The stage is set for this year's Memorial weekend tour of the gaps. Due to increased interest, riders will be starting out in three separate groups at different times on Saturday. Hopefully this keeps everybody moving at their own comfortable pace. A small C-group plans to do their own thing starting in Warren at 6:30am. A B-group plans to start in Rochester at 7:30am. 10 riders plan to join that group, most of them mountain bikers that compete in 100 mile races. The A-group leaves at 9am with 15 riders. Looking at the A-group roster, there's no doubt after the ride I'll feel like I've been beaten about the head with my own legs that were ripped off during the ride.
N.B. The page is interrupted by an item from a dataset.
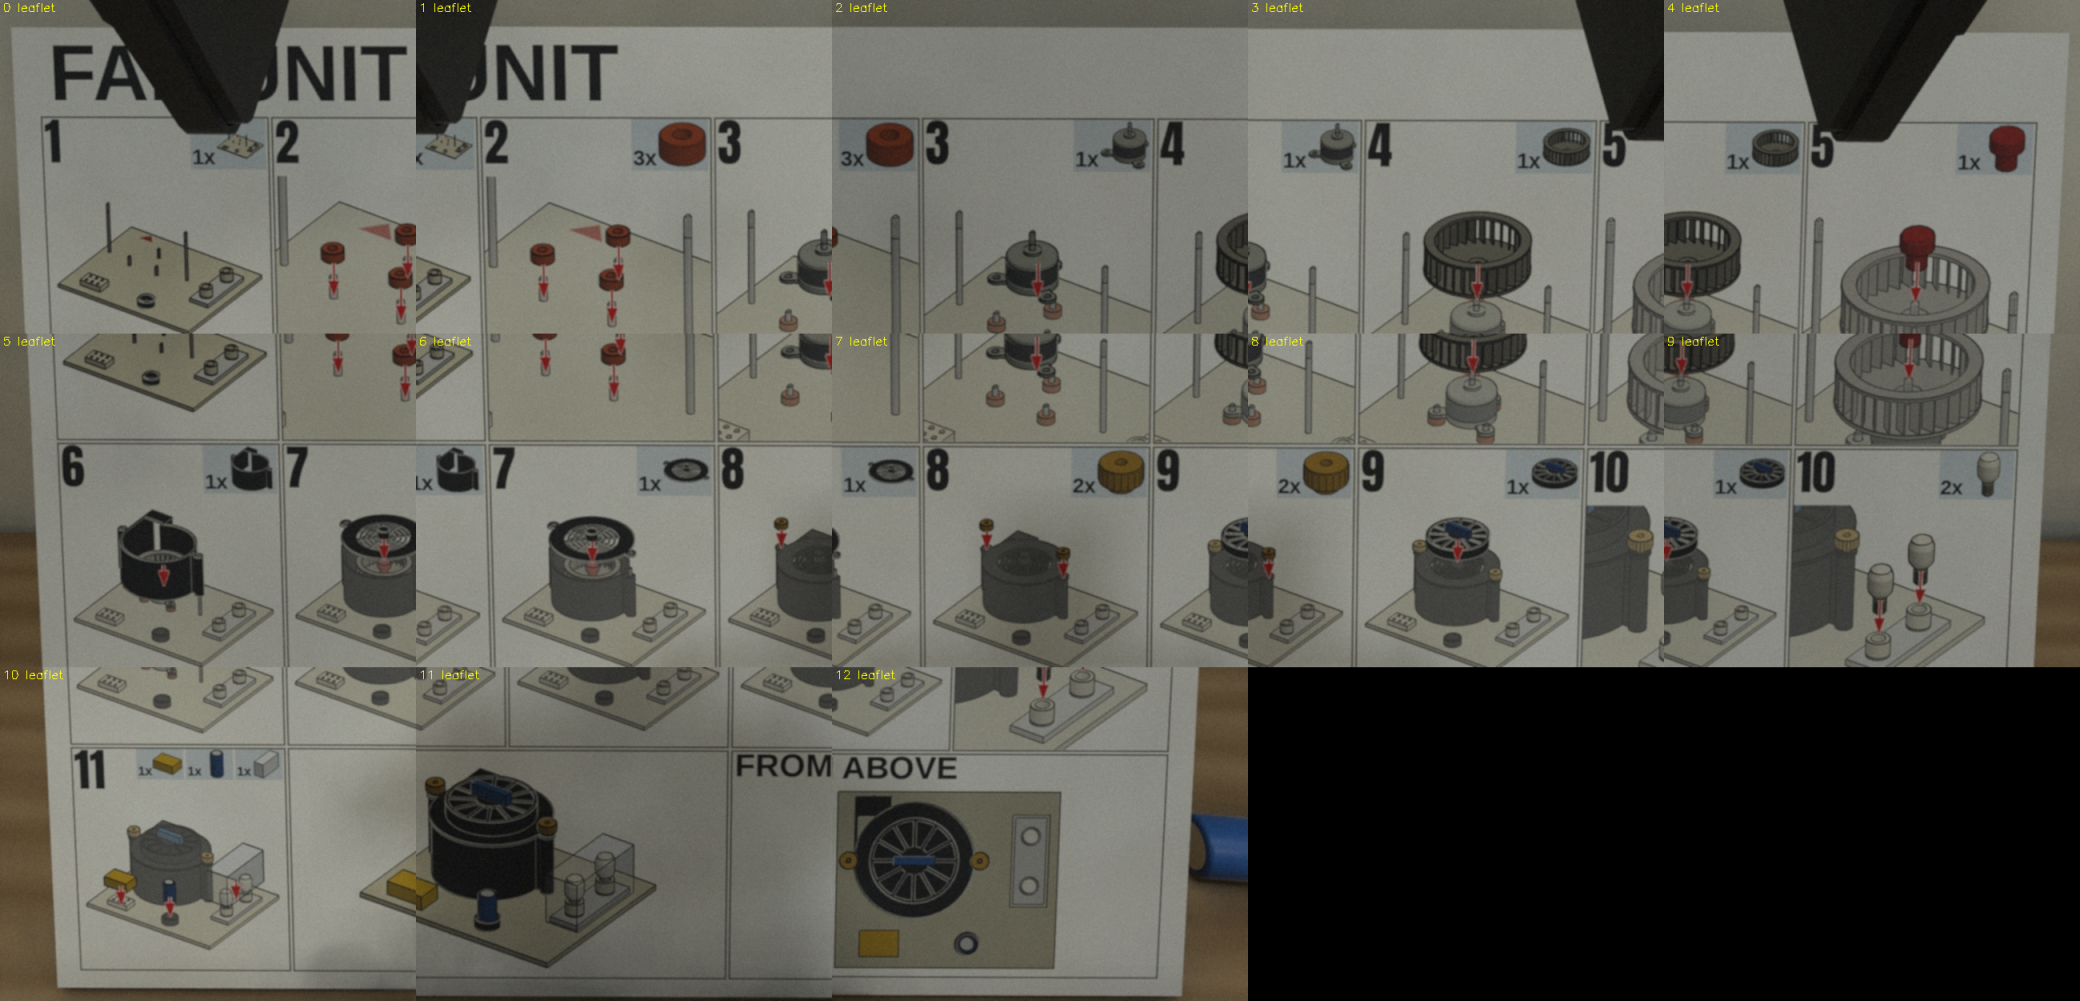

With any luck, the A-group will catch the B-group before the end of the ride so we can finish together.

At one point, I had at least 35 names interested in riding Saturday. Kind of scary. I got a lot of emails like "where do I sign up?" or "how much does it cost?" I kind of freak when I get those, as the rider's expectations may be way different than what the ride entails. Of course, the ride is completely unsupported, and it is not a no-drop ride. There is no sag-wag or sweep at the end of the day. When I send my first email out to the list of interested riders I collect over several months, no doubt some are scared away. Later this summer there will be a semi-supported 6-gaps ride. Learn about the Chet Warman ride.

What I would like to do for next year is start a dedicated 6-gaps forum. Riders are looking for others to ride with all summer long. A forum linked to the website would make it much easier to find ride mates. If it gains traction, it would get me out of the loop (and out of the way!). I don't mind answering email. I get many hundreds each summer. Peaky periods seem to be around 6-gaps and the Mt Washington hillclimb race. The Mt Washington race already has an active forum. A 6-gaps forum hopefully would enable more riders to plan their own epic events.

What is interesting is how many other people like myself are organizing 6-gaps group rides throughout the summer. One guy that rode with me a couple years ago is organizing a ride with riders coming in from as far away as Alaska. The ride has really gained notoriety. It will be my seventh year organizing a ride. In 2003, Joey Bracchitta and I did the loop in about 8.6hrs riding time, or over 11hrs elapsed time. We did stop for a sit-down lunch midway. I think those days are gone, as the Hill Junkie ride has morphed into a throw-down. It's all good though. I'm not getting any younger. 6-gaps, along with maybe the D2R2 ride, are the hardest things I do on a bike each year. It keeps you honest. You are reminded who the boss is. It's them hills in the Green Mountains.

Saturday, May 16, 2009

Success at Lake Sunapee

I've raced Sunapee three times in the last four years. A good finish there seems to elude me. In '05, I placed 22nd in the 4/5's. In '06, I placed 7th in the M35+. I wussed out in '07 due bone chilling rain. Last year I placed 19th in the M45+. The course favors neither pure sprinters nor pure hill climbers. Neither does the Turtle Pond course, but I've won that one two times in a row now. I trained hard for the past week, slept poorly last night, and pretty much was relegated to the fact Sunapee was going to be a race of survival for me.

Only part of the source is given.